Thirty-three design teams submitted proposals outlining their qualifications in November and December 2014. Waterfront Toronto and City of Toronto staff reviewed the qualifications. The process to find the top five teams was overseen by an independent fairness advisor. Those participating in the competition are:

John Campbell, President and CEO, Waterfront Toronto stated “The level of interest from design teams around the world is a testament to the importance of this site and international awareness of the transformation underway on Toronto’s waterfront. Given the incredible roster of shortlisted teams, we expect that the calibre of the designs will be very high, and we are looking forward to seeing how the teams propose to connect this orphaned site with the rest of the city.”

Deputy Mayor Pam McConnell, and local City Councillor in whose ward the significant sites are located, said “With this competition, we have an exciting opportunity to develop an inclusive vision for the Jack Layton Ferry Terminal that promotes outstanding park and building design and reflects the needs and aspirations of the park and ferry users. This will create a beautiful gateway to the Islands for residents and visitors and play an important role in the larger revitalization of the waterfront.”

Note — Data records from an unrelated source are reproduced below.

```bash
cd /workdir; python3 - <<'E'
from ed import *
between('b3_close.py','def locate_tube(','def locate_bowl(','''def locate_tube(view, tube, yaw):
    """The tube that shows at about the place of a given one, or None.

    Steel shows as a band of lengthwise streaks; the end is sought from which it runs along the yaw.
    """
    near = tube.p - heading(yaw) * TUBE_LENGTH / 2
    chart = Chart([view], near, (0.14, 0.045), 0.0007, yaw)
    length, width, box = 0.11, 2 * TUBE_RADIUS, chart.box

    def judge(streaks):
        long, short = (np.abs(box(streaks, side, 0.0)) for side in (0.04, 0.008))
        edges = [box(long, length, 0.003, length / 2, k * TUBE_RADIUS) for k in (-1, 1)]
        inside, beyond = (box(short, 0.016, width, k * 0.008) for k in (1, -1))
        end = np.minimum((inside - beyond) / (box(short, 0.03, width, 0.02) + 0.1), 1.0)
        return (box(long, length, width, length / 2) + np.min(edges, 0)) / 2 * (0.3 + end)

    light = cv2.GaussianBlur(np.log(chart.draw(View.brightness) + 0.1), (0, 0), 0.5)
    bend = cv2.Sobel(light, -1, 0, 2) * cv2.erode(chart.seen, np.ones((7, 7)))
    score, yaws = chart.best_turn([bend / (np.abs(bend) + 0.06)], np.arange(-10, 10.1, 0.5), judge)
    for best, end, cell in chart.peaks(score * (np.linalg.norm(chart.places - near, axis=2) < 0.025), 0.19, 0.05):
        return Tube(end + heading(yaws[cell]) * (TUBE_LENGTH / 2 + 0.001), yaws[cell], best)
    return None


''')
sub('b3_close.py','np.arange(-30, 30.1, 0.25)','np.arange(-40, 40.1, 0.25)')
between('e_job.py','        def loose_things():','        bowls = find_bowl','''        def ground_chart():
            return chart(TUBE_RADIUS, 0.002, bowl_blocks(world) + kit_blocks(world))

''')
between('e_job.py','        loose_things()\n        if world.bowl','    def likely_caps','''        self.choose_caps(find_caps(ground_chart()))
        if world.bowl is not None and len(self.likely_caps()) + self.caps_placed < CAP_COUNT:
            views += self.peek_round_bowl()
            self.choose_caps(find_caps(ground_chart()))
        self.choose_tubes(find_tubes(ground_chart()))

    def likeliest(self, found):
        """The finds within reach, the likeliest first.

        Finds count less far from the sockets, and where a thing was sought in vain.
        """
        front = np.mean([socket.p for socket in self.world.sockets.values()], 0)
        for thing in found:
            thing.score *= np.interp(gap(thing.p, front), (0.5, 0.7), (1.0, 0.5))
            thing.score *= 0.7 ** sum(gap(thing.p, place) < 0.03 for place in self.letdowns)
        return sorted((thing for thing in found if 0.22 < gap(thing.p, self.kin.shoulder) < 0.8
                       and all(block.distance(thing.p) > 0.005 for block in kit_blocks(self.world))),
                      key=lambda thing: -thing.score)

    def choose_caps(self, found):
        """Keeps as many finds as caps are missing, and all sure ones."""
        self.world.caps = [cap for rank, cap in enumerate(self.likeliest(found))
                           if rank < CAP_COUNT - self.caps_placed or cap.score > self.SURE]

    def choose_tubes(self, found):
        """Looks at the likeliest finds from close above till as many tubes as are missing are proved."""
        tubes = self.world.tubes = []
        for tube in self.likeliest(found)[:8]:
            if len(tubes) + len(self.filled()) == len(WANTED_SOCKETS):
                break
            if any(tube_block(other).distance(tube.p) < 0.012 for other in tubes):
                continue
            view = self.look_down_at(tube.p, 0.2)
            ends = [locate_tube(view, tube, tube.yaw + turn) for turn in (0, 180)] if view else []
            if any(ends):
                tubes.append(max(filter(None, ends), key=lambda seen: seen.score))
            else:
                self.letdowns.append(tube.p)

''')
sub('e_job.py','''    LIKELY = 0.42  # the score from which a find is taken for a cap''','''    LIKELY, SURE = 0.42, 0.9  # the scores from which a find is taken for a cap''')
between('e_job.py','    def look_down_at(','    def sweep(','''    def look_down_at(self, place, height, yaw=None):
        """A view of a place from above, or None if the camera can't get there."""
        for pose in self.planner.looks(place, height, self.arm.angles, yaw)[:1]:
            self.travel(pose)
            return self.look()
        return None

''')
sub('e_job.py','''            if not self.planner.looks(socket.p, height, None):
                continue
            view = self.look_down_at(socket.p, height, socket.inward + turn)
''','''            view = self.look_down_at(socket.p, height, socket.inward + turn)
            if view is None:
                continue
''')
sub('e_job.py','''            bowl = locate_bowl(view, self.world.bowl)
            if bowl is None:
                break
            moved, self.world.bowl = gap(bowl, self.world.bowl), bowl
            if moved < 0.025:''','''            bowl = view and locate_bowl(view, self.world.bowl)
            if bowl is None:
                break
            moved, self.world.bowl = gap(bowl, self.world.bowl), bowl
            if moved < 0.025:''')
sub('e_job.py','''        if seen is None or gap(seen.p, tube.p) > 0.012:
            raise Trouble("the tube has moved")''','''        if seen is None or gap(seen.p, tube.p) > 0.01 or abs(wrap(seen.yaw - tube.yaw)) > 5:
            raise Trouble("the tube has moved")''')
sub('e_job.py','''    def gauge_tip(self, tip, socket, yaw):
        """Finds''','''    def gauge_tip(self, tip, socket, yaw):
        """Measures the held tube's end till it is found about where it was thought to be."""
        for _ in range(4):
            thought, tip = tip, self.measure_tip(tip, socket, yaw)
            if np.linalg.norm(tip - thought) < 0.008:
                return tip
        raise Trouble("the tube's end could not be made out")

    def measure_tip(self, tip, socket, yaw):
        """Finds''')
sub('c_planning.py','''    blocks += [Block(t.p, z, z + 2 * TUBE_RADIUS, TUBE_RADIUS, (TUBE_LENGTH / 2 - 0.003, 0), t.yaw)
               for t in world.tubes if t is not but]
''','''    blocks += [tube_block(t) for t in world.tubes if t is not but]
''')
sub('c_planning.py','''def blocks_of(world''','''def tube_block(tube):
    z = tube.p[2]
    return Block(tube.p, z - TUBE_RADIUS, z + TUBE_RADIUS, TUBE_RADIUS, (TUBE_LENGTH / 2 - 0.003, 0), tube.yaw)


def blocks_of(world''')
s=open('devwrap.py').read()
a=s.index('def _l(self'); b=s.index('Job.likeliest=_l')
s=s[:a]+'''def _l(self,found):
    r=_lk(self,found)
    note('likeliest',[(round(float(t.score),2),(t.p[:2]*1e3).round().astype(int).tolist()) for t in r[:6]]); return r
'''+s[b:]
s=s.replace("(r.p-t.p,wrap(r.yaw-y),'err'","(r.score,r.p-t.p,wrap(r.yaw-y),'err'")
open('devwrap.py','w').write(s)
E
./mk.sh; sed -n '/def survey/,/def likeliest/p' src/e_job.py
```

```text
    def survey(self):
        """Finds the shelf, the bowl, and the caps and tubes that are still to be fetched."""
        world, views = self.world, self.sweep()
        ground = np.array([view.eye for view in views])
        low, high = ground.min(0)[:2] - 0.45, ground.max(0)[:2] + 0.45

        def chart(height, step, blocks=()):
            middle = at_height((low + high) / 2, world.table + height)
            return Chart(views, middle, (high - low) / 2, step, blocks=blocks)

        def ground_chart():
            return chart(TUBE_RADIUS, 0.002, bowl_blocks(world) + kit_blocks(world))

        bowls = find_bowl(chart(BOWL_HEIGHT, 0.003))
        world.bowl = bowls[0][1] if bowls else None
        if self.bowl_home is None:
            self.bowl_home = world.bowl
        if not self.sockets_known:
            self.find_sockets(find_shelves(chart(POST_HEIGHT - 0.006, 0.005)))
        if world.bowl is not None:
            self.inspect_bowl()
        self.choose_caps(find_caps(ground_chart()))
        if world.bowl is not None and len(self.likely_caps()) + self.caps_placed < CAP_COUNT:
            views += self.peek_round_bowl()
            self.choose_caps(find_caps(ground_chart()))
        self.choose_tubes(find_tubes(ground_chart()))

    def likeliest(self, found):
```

Scope of the work to be carried out, image courtesy of Waterfront Toronto

The five teams now face an intensive 6-week design exercise followed by a public exhibition planned for mid-March 2015. The exhibition will give Torontonians an opportunity to consider the design approaches and provide feedback to an independent jury of renowned design professionals. A stakeholder advisory committee comprised of local residents, businesses and neighbourhood groups will convene to provide advice and feedback to the project team, the design teams and the jury.

Once an approach is identified by the competition jury, the selected design team will prepare a Master Plan which will include a phasing strategy to prioritize work. Following Toronto City Council approval, the current capital budget includes funding for the initial phase of work. Afterwards, the Master Plan will guide subsequent budget requests and to ensure that remaining phases follow in a coordinated manner.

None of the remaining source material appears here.